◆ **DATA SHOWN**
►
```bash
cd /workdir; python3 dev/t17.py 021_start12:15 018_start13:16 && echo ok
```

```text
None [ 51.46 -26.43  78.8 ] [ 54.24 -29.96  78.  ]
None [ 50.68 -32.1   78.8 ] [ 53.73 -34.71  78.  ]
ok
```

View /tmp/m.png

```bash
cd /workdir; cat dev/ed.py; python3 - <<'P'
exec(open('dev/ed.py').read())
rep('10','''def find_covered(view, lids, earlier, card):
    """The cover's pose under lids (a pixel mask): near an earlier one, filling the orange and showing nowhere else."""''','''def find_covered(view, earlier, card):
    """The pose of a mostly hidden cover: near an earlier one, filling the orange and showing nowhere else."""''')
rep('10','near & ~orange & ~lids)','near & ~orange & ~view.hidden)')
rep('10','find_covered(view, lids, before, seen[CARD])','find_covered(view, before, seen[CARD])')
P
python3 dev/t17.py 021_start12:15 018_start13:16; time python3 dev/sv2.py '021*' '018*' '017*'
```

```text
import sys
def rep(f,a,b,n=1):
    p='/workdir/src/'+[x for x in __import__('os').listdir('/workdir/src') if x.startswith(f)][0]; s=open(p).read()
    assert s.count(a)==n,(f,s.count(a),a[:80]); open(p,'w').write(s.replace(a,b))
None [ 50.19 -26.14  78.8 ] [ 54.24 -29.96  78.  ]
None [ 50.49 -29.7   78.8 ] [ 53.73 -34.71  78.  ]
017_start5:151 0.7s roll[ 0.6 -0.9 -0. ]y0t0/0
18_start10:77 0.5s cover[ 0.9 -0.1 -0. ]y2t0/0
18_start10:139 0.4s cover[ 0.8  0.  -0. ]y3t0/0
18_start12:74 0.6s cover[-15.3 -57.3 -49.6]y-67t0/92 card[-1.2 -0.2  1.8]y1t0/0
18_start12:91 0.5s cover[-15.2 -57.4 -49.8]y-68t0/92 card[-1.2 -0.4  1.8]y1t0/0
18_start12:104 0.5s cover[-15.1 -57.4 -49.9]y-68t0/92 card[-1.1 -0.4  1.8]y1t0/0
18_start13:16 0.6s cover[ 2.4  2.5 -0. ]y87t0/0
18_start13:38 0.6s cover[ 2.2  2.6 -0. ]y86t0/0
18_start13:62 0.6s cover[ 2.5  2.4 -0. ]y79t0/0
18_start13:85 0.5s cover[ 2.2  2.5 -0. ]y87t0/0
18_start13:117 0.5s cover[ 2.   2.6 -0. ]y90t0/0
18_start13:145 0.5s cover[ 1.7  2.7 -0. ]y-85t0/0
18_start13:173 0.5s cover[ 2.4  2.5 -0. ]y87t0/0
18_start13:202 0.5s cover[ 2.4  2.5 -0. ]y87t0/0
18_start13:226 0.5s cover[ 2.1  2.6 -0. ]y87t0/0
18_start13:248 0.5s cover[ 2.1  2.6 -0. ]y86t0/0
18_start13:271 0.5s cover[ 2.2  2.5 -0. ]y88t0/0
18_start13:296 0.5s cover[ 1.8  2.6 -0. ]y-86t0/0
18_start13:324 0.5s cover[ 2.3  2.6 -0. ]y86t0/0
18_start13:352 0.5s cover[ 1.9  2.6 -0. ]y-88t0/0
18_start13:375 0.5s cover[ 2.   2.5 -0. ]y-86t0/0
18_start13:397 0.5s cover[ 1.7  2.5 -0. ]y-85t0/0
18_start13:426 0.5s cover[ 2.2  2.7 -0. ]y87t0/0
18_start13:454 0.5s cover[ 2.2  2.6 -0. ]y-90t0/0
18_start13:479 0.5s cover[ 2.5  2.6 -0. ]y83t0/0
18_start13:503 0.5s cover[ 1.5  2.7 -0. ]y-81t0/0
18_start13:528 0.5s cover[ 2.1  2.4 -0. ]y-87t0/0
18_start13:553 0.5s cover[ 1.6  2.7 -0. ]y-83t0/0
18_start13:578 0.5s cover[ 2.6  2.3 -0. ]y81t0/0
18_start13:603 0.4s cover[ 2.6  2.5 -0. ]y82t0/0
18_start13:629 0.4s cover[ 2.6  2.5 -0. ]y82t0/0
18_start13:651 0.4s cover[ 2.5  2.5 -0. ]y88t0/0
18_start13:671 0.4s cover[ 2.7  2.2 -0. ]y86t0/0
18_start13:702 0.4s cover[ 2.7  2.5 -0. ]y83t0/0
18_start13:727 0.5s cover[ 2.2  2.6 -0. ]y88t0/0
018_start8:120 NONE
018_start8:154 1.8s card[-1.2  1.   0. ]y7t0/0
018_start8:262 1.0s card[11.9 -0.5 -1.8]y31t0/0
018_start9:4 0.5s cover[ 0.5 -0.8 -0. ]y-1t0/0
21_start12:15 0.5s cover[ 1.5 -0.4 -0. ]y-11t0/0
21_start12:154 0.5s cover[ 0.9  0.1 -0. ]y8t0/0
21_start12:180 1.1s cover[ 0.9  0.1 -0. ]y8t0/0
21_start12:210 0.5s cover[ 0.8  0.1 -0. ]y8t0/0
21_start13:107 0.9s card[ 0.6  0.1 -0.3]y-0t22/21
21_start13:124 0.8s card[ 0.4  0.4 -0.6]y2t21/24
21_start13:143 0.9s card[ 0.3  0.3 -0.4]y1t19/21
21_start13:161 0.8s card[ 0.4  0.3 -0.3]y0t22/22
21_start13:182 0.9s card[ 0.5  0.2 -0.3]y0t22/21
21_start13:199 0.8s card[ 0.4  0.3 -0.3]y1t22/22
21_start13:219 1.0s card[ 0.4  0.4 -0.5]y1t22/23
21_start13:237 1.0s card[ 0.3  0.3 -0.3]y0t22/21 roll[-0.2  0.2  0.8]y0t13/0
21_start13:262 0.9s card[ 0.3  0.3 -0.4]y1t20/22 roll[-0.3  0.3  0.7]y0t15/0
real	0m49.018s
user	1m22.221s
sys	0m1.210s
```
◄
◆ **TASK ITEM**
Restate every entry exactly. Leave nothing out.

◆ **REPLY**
```bash
cd /workdir; python3 dev/t17.py 021_start12:15 018_start13:16 && echo ok
```

```text
None [ 51.46 -26.43  78.8 ] [ 54.24 -29.96  78.  ]
None [ 50.68 -32.1   78.8 ] [ 53.73 -34.71  78.  ]
ok
```

View /tmp/m.png

```bash
cd /workdir; cat dev/ed.py; python3 - <<'P'
exec(open('dev/ed.py').read())
rep('10','''def find_covered(view, lids, earlier, card):
    """The cover's pose under lids (a pixel mask): near an earlier one, filling the orange and showing nowhere else."""''','''def find_covered(view, earlier, card):
    """The pose of a mostly hidden cover: near an earlier one, filling the orange and showing nowhere else."""''')
rep('10','near & ~orange & ~lids)','near & ~orange & ~view.hidden)')
rep('10','find_covered(view, lids, before, seen[CARD])','find_covered(view, before, seen[CARD])')
P
python3 dev/t17.py 021_start12:15 018_start13:16; time python3 dev/sv2.py '021*' '018*' '017*'
```

```text
import sys
def rep(f,a,b,n=1):
    p='/workdir/src/'+[x for x in __import__('os').listdir('/workdir/src') if x.startswith(f)][0]; s=open(p).read()
    assert s.count(a)==n,(f,s.count(a),a[:80]); open(p,'w').write(s.replace(a,b))
None [ 50.19 -26.14  78.8 ] [ 54.24 -29.96  78.  ]
None [ 50.49 -29.7   78.8 ] [ 53.73 -34.71  78.  ]
017_start5:151 0.7s roll[ 0.6 -0.9 -0. ]y0t0/0
18_start10:77 0.5s cover[ 0.9 -0.1 -0. ]y2t0/0
18_start10:139 0.4s cover[ 0.8  0.  -0. ]y3t0/0
18_start12:74 0.6s cover[-15.3 -57.3 -49.6]y-67t0/92 card[-1.2 -0.2  1.8]y1t0/0
18_start12:91 0.5s cover[-15.2 -57.4 -49.8]y-68t0/92 card[-1.2 -0.4  1.8]y1t0/0
18_start12:104 0.5s cover[-15.1 -57.4 -49.9]y-68t0/92 card[-1.1 -0.4  1.8]y1t0/0
18_start13:16 0.6s cover[ 2.4  2.5 -0. ]y87t0/0
18_start13:38 0.6s cover[ 2.2  2.6 -0. ]y86t0/0
18_start13:62 0.6s cover[ 2.5  2.4 -0. ]y79t0/0
18_start13:85 0.5s cover[ 2.2  2.5 -0. ]y87t0/0
18_start13:117 0.5s cover[ 2.   2.6 -0. ]y90t0/0
18_start13:145 0.5s cover[ 1.7  2.7 -0. ]y-85t0/0
18_start13:173 0.5s cover[ 2.4  2.5 -0. ]y87t0/0
18_start13:202 0.5s cover[ 2.4  2.5 -0. ]y87t0/0
18_start13:226 0.5s cover[ 2.1  2.6 -0. ]y87t0/0
18_start13:248 0.5s cover[ 2.1  2.6 -0. ]y86t0/0
18_start13:271 0.5s cover[ 2.2  2.5 -0. ]y88t0/0
18_start13:296 0.5s cover[ 1.8  2.6 -0. ]y-86t0/0
18_start13:324 0.5s cover[ 2.3  2.6 -0. ]y86t0/0
18_start13:352 0.5s cover[ 1.9  2.6 -0. ]y-88t0/0
18_start13:375 0.5s cover[ 2.   2.5 -0. ]y-86t0/0
18_start13:397 0.5s cover[ 1.7  2.5 -0. ]y-85t0/0
18_start13:426 0.5s cover[ 2.2  2.7 -0. ]y87t0/0
18_start13:454 0.5s cover[ 2.2  2.6 -0. ]y-90t0/0
18_start13:479 0.5s cover[ 2.5  2.6 -0. ]y83t0/0
18_start13:503 0.5s cover[ 1.5  2.7 -0. ]y-81t0/0
18_start13:528 0.5s cover[ 2.1  2.4 -0. ]y-87t0/0
18_start13:553 0.5s cover[ 1.6  2.7 -0. ]y-83t0/0
18_start13:578 0.5s cover[ 2.6  2.3 -0. ]y81t0/0
18_start13:603 0.4s cover[ 2.6  2.5 -0. ]y82t0/0
18_start13:629 0.4s cover[ 2.6  2.5 -0. ]y82t0/0
18_start13:651 0.4s cover[ 2.5  2.5 -0. ]y88t0/0
18_start13:671 0.4s cover[ 2.7  2.2 -0. ]y86t0/0
18_start13:702 0.4s cover[ 2.7  2.5 -0. ]y83t0/0
18_start13:727 0.5s cover[ 2.2  2.6 -0. ]y88t0/0
018_start8:120 NONE
018_start8:154 1.8s card[-1.2  1.   0. ]y7t0/0
018_start8:262 1.0s card[11.9 -0.5 -1.8]y31t0/0
018_start9:4 0.5s cover[ 0.5 -0.8 -0. ]y-1t0/0
21_start12:15 0.5s cover[ 1.5 -0.4 -0. ]y-11t0/0
21_start12:154 0.5s cover[ 0.9  0.1 -0. ]y8t0/0
21_start12:180 1.1s cover[ 0.9  0.1 -0. ]y8t0/0
21_start12:210 0.5s cover[ 0.8  0.1 -0. ]y8t0/0
21_start13:107 0.9s card[ 0.6  0.1 -0.3]y-0t22/21
21_start13:124 0.8s card[ 0.4  0.4 -0.6]y2t21/24
21_start13:143 0.9s card[ 0.3  0.3 -0.4]y1t19/21
21_start13:161 0.8s card[ 0.4  0.3 -0.3]y0t22/22
21_start13:182 0.9s card[ 0.5  0.2 -0.3]y0t22/21
21_start13:199 0.8s card[ 0.4  0.3 -0.3]y1t22/22
21_start13:219 1.0s card[ 0.4  0.4 -0.5]y1t22/23
21_start13:237 1.0s card[ 0.3  0.3 -0.3]y0t22/21 roll[-0.2  0.2  0.8]y0t13/0
21_start13:262 0.9s card[ 0.3  0.3 -0.4]y1t20/22 roll[-0.3  0.3  0.7]y0t15/0
real	0m49.018s
user	1m22.221s
sys	0m1.210s
```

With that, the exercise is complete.